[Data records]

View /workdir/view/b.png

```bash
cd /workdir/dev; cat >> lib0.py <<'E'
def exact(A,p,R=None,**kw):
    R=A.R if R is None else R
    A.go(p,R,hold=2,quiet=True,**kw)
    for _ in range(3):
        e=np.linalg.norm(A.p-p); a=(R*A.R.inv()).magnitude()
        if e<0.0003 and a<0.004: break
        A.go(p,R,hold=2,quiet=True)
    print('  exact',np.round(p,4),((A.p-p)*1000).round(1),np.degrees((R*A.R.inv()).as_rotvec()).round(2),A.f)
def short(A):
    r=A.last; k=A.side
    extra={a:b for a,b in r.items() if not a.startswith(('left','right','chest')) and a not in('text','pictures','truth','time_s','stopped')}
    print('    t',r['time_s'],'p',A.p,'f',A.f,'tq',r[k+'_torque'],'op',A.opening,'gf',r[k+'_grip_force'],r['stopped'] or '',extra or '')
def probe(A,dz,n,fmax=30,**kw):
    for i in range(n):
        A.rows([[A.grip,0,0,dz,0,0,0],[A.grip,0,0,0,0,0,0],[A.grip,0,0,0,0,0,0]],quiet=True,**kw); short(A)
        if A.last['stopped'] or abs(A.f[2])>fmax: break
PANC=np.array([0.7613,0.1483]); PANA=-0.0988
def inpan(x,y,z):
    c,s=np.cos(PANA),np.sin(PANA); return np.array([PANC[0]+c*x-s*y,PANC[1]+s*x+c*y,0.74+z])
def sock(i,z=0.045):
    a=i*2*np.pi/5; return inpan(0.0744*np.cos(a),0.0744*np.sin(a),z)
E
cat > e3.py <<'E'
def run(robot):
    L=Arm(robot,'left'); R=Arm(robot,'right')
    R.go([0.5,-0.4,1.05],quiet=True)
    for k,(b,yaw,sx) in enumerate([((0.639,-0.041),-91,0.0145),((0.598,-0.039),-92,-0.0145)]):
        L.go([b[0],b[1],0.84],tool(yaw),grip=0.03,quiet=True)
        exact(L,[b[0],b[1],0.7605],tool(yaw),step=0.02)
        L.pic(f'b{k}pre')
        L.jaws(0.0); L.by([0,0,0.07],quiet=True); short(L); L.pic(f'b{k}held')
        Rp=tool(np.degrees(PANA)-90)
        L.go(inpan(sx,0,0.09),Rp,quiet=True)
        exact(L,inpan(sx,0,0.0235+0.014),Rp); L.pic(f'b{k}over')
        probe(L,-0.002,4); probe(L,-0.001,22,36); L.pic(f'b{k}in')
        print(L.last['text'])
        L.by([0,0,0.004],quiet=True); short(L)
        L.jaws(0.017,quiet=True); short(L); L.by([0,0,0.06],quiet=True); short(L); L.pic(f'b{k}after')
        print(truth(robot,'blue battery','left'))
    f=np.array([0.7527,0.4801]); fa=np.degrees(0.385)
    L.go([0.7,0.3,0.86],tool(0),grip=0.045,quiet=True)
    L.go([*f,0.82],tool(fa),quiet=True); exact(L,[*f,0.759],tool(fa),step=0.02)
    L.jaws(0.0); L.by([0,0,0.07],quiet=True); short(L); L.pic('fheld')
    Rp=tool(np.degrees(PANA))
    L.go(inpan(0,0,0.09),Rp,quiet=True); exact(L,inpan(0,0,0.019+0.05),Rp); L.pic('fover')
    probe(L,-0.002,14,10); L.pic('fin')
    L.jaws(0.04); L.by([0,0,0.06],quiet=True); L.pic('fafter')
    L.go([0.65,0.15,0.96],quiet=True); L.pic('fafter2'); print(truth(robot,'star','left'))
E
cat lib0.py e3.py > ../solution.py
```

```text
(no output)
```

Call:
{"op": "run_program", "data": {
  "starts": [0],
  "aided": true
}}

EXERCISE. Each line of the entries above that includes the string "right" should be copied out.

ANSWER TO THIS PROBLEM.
    extra={a:b for a,b in r.items() if not a.startswith(('left','right','chest')) and a not in('text','pictures','truth','time_s','stopped')}
    L=Arm(robot,'left'); R=Arm(robot,'right')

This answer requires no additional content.